Pasar murah saat Ramadan akan mampu tekan inflasi
Bandung.merdeka.com - Guna menekan inflasi saat bulan suci Ramadan, Bank Indonesia (BI) tengah gencar menggenjot gelaran pasar murah. Seperti yang dilakukannya belum lama ini di Pasar Kosambi. Kegiatan tersebut diberi nama "Pasar Murah Pengendali Inflasi Jawa Barat".
Kepala Perwakilan Bank Indonesia Provinsi Jawa Barat yang juga merupakan Ketua Tim Teknis FKPI Provinsi Jawa Barat sekaligus Kepala Dinas Perindag Jawa Rosmaya Hadi, mengatakan pasar murah itu dilakukan di halaman parkir KA Kiaracondong dan halaman parkir kantor pos Kosambi dari tanggal 14 hingga 16 Juni 2016. Acara berlangsung sejak pukul 08.00 sampai dengan 14.00 WIB.
"Kegiatan ini merupakan program inisiatif Kantor Perwakilan Bank Indonesian Provinsi Jawa Barat bekerja sama dengan Perbankan di Jawa Barat untuk membentuk suatu program kepedulian di bulan Ramadan," kata Rosmaya kepada Merdeka Bandung, Kamis (16/6).
Adapun program dimaksud yaitu program Pasar Murah Pengendali Inflasi Jawa Barat yang diselenggarakan tidak hanya di Kota Bandung akan tetapi juga dilaksanakan di Kota Tasikmalaya dan Kota Cirebon.
Dalam pelaksanaannya, tidak hanya kebutuhan pokok dan sandang saja yang diperdagangkan dalam pasar murah tersebut, akan tetapi juga menyediakan penukaran uang dari KPwBI Jawa Barat dan produk perbankan.
"Inflasi yang rendah dan stabil merupakan salah satu prasyarat untuk mewujudkan kesejahteraan masyarakat. Sementara itu, sumber tekanan inflasi Indonesia tidak hanya berasal dari sisi permintaan yang dapat dikelola oleh Bank Indonesia.

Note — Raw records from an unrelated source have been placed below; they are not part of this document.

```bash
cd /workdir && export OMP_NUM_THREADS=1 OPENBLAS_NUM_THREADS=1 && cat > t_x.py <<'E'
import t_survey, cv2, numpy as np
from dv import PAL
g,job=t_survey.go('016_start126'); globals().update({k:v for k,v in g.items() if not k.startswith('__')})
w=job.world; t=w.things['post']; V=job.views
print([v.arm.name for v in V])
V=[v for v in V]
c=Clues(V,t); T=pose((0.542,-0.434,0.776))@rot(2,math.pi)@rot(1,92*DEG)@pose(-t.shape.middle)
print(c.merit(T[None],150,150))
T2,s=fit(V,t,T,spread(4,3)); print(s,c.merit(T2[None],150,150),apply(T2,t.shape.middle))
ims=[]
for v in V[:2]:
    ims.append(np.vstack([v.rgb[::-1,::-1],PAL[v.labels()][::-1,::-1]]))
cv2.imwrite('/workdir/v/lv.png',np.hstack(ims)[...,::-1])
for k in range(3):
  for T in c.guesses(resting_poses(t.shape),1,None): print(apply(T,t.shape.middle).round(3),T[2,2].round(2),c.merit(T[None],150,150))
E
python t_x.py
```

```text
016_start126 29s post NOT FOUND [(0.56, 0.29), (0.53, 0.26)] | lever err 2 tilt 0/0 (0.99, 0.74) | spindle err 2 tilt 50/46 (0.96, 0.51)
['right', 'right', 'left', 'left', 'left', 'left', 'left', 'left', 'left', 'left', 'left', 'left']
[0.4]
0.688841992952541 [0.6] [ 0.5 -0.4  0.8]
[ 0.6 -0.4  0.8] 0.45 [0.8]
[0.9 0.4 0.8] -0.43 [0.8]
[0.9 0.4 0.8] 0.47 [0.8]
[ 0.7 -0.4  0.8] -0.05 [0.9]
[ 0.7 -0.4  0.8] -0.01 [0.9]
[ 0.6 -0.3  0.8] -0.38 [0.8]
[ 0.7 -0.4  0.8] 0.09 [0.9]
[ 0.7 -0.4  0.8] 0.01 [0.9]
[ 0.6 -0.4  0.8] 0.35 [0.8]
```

Dari hasil penelitian, karakteristik inflasi di Indonesia masih cenderung bergejolak, terutama dipengaruhi oleh sisi suplai sisi penawaran berkenaan dengan gangguan produksi, distribusi maupun kebijakan pemerintah," katanya.
Tak hanya itu, dia melanjutkan, shocks terhadap inflasi juga dapat berasal dari event-event tertentu yang sudah menjadi fenomena tahunan seperti bulan Ramadan. Semestinya Ramadan adalah bulan pengendalian diri. Tentu termasuk di dalamnya pengendalian konsumsi. Namun, fakta berkebalikan.
Pertemuan momentum religi dengan tradisi budaya menjadikan Ramadan hajatan nasional. Gairah 'perayaan' menumbuhkan potensi pasar. Permintaan barang dan jasa meningkat. Uang beredar lebih banyak dan cepat. Imbasnya, harga mayoritas barang dan jasa melonjak akibat tingginya permintaan. Inflasi tak terhindari.
"Sebagaimana disampaikan sebelumnya, fenomena kenaikan harga kebutuhan pokok saat Ramadan dan menjelang Idul Fitri selalu berulang setiap tahun. Hampir semua komoditas bergejolak harganya akibat tingkat konsumsi masyarakat yang berlipat. Padahal, secara tidak disadari, hal tersebut berpengaruh terhadap daya beli masyakarat yang berdaya beli rendah," ujarnya.